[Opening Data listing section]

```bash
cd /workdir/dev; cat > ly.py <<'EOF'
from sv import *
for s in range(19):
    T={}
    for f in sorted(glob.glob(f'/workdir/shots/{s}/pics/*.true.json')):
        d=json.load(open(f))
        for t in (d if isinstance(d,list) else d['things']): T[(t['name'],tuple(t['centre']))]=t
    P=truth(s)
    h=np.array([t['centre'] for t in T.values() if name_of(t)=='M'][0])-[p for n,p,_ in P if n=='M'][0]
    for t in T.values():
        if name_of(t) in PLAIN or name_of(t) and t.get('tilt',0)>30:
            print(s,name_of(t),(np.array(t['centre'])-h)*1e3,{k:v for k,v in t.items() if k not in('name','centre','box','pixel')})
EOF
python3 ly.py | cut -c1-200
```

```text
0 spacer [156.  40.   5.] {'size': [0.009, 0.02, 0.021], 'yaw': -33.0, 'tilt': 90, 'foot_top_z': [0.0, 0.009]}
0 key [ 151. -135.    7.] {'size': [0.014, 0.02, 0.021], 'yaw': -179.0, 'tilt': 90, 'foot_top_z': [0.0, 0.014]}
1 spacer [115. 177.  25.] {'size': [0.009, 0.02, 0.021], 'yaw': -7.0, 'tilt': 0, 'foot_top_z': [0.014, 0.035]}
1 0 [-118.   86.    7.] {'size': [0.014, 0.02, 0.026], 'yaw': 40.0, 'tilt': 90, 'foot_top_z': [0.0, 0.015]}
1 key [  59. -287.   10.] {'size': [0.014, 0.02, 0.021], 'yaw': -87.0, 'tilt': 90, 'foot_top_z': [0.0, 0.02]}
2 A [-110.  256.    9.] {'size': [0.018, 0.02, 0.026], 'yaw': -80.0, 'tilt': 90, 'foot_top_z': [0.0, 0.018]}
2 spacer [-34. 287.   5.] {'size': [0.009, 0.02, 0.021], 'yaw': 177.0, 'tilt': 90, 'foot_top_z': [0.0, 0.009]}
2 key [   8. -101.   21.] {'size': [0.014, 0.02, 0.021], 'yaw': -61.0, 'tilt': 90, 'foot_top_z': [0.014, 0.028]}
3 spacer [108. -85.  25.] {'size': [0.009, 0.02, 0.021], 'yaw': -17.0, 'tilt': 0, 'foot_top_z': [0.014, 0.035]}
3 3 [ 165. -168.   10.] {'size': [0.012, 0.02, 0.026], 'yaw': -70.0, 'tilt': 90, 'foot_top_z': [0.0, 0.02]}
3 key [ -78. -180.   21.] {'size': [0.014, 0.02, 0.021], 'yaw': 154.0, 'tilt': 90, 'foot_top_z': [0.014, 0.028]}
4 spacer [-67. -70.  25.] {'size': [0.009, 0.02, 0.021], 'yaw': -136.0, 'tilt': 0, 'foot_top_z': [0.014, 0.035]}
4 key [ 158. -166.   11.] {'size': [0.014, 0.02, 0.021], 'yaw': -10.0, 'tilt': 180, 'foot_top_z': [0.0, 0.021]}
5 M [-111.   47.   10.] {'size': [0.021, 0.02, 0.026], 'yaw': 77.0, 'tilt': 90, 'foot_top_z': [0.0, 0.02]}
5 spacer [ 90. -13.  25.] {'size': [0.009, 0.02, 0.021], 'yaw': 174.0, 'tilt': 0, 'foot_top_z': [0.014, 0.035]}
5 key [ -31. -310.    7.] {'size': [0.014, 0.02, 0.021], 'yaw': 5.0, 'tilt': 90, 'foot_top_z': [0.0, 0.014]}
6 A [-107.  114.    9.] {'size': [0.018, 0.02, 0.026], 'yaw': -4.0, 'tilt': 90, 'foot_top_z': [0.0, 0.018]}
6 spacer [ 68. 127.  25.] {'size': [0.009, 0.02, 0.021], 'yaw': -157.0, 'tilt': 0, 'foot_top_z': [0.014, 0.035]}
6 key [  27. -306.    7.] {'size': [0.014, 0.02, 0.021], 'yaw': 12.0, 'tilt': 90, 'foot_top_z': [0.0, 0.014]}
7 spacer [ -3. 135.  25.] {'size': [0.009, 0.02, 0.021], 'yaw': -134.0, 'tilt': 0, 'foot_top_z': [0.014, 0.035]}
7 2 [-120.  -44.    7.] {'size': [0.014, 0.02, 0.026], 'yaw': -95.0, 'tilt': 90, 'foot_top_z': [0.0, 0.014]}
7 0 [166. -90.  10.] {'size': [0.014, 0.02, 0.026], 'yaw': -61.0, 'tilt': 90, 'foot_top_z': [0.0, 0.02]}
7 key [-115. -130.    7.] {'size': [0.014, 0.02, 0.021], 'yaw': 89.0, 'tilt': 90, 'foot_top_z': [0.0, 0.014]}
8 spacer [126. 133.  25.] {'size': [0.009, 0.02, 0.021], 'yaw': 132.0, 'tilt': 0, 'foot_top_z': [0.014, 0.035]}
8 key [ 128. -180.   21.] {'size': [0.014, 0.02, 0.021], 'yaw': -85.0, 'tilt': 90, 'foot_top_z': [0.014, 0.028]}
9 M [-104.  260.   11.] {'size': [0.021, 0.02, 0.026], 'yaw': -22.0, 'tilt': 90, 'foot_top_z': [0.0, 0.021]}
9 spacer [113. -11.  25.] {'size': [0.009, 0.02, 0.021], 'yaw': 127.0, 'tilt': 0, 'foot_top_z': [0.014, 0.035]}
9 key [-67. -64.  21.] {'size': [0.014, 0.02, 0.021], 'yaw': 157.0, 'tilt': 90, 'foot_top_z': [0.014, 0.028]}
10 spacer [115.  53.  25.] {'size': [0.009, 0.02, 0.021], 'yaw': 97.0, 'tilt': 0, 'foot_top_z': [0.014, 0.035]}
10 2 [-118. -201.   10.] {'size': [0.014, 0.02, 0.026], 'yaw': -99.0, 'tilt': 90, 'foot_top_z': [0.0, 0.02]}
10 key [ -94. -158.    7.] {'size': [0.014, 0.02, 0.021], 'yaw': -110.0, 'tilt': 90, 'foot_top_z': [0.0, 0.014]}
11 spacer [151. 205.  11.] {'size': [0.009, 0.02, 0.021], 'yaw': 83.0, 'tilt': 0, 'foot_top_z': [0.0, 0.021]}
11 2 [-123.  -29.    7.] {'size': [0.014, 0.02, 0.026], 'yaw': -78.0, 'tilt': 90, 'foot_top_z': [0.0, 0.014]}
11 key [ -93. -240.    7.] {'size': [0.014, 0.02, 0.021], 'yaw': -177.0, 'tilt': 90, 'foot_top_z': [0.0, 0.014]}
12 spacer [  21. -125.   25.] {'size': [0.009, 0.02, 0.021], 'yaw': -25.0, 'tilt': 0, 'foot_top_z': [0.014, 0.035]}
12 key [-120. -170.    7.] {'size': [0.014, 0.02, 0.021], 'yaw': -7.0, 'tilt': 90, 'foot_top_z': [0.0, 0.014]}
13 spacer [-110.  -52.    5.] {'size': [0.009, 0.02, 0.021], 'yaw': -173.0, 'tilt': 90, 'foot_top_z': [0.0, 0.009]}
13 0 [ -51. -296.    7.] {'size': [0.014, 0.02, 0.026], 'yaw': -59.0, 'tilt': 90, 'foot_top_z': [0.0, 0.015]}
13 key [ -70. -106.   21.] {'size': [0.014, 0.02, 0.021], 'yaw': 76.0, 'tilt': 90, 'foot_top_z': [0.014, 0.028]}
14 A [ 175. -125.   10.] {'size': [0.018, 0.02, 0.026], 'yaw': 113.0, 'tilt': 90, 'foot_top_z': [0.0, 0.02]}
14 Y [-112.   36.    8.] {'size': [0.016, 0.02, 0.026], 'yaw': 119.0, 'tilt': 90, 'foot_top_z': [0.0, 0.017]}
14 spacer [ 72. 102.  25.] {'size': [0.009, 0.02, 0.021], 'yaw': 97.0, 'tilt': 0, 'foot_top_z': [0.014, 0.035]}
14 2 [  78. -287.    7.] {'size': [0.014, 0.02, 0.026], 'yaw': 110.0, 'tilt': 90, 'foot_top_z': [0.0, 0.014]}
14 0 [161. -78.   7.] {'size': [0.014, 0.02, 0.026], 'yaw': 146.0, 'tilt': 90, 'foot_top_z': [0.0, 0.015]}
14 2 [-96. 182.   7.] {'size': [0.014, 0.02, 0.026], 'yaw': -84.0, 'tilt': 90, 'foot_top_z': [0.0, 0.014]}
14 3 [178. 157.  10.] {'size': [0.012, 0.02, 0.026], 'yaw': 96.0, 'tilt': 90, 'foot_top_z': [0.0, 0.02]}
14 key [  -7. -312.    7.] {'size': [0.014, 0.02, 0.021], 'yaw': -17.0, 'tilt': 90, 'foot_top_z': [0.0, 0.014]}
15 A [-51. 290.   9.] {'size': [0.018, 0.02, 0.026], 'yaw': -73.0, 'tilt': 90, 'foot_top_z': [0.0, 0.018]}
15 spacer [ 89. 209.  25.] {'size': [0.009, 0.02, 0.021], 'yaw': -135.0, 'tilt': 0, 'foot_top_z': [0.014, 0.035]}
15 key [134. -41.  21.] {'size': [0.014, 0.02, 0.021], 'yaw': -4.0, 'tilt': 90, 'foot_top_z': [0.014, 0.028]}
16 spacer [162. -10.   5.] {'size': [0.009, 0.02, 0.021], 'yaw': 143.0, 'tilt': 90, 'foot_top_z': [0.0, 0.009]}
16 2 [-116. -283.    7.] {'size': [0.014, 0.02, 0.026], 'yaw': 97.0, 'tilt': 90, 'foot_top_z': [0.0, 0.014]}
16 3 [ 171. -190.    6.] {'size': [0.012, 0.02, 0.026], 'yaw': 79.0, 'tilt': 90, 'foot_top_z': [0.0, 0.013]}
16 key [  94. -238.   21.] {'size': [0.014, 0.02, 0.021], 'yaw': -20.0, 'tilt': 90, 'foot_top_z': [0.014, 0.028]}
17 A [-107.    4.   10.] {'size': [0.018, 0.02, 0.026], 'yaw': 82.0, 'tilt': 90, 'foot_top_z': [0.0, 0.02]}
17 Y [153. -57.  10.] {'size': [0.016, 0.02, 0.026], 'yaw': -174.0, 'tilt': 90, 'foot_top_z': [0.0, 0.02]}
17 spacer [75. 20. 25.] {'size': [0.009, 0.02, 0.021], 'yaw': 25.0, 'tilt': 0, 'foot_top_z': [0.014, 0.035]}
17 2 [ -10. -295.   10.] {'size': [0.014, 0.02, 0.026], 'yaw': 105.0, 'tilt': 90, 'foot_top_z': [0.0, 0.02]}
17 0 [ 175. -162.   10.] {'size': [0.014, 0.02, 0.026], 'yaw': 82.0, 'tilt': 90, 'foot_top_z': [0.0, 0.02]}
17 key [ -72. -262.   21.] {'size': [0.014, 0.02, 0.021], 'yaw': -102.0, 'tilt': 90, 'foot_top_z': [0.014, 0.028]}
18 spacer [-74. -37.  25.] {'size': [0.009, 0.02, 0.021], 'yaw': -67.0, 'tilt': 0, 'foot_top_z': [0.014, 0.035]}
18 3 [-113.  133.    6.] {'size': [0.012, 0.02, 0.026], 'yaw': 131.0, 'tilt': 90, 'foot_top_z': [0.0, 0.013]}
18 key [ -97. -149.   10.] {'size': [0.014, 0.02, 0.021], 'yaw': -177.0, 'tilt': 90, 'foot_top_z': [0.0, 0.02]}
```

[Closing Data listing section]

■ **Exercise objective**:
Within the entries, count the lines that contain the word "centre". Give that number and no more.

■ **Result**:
3